特に、中国が内製化に苦戦している領域で、日本企業の存在感は際立つ。例えば、半導体の回路パターンをウエハーに転写する際に不可欠なフォトレジスト(感光材)では、JSRや信越化学工業、東京応化工業などが世界市場の大部分を供給する。また、ウエハー表面を原子レベルで平坦化するCMP(化学機械研磨)工程で用いるスラリー(研磨剤)や、製造工程で不純物を除去する高純度のフッ化水素なども、日本の素材メーカーが品質と供給量で世界を主導してきた。これらの材料は、先端・成熟を問わずあらゆる半導体製造に必須であり、供給が滞れば中国の半導体工場は稼働できない。米国が今後、これらの汎用的な材料や成熟プロセス向け装置にまで規制を拡大すれば、日本企業は米中対立の最前線で事業戦略の根本的な見直しを迫られることになる。
日本企業が直面する地政学リスクと選択
中国の軍民融合戦略と半導体自給の動きは、日本の関連企業に対し、短期的な収益機会と長期的な地政学リスクを同時に提示している。中国の旺盛な設備投資は、成熟プロセス向け装置・材料の販売を伸ばす好機となる一方、納入した製品が意図せず軍事力強化に繋がる可能性は否定できない。企業は、米国の輸出管理規則(EAR)や日本の外為法といった法令を遵守するだけでなく、より高度なデューデリジェンス(取引先の適正評価)を通じて、最終使用者や用途を可能な限り把握する努力が求められる。

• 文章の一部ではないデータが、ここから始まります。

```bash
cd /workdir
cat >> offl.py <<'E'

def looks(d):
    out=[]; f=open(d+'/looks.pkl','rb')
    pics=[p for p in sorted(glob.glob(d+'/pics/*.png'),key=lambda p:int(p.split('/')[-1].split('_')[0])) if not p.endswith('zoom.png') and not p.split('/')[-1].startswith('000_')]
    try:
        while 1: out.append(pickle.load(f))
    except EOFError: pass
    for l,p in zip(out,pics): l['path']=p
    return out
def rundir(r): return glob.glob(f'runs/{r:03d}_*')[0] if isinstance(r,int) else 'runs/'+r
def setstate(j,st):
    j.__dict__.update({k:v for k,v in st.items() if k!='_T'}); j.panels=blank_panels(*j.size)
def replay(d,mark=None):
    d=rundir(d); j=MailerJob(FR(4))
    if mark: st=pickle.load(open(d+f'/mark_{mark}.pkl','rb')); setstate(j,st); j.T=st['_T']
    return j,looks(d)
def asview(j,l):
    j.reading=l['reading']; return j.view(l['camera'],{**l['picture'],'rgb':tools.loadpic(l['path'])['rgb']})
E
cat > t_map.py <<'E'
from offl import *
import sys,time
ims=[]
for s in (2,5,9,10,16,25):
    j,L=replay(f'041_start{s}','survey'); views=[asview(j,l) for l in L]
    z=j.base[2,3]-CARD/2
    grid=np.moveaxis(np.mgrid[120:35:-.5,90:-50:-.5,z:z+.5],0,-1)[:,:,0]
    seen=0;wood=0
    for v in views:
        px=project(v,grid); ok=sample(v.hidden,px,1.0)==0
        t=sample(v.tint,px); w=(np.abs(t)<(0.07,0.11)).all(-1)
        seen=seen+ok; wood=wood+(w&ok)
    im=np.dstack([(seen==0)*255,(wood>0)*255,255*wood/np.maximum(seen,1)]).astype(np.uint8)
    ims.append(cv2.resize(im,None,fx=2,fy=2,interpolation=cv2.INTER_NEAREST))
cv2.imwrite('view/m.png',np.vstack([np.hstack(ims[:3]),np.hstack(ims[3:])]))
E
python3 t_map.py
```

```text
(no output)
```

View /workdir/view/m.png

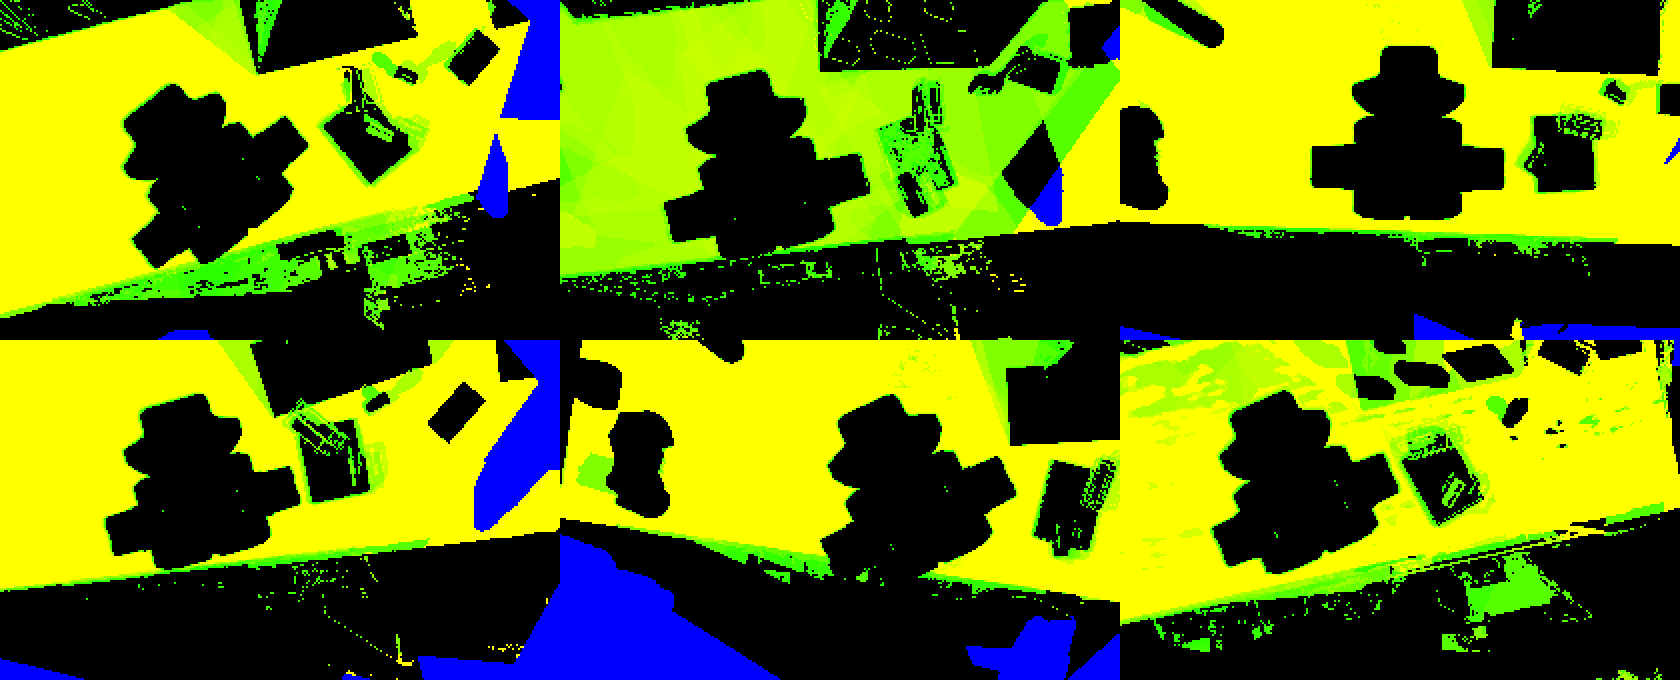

政府レベルでは、経済安全保障推進法に基づき、半導体を特定重要物資に指定し、国内生産基盤の強化を進めている。これは、台湾有事などで海外からの供給が途絶するリスクに備える動きだが、同時に、日本の技術的優位性を維持・活用するための外交戦略も不可欠だ。例えば、軍事転用リスクの高い汎用品については、同志国間で輸出管理の足並みを揃え、規制の抜け穴を塞ぐ国際的な協調が効果的だろう。また、日本が強みを持つ後工程(組み立て・検査)技術や、次世代のチップレット集積技術、省電力化に繋がる材料開発などで主導権を握ることは、経済的な利益だけでなく、国際的な供給網における日本の交渉力を高めることにも繋がる。
中国の経済構造の変化と軍事戦略の変容は、もはや対岸の火事ではない。半導体という現代産業の「米」を巡る競争は、安全保障と経済が一体化した新たな段階に入っている。日本企業と政府は、この構造変化を直視し、技術的優位性を国益に繋げるための緻密な戦略を再構築する必要に迫られている。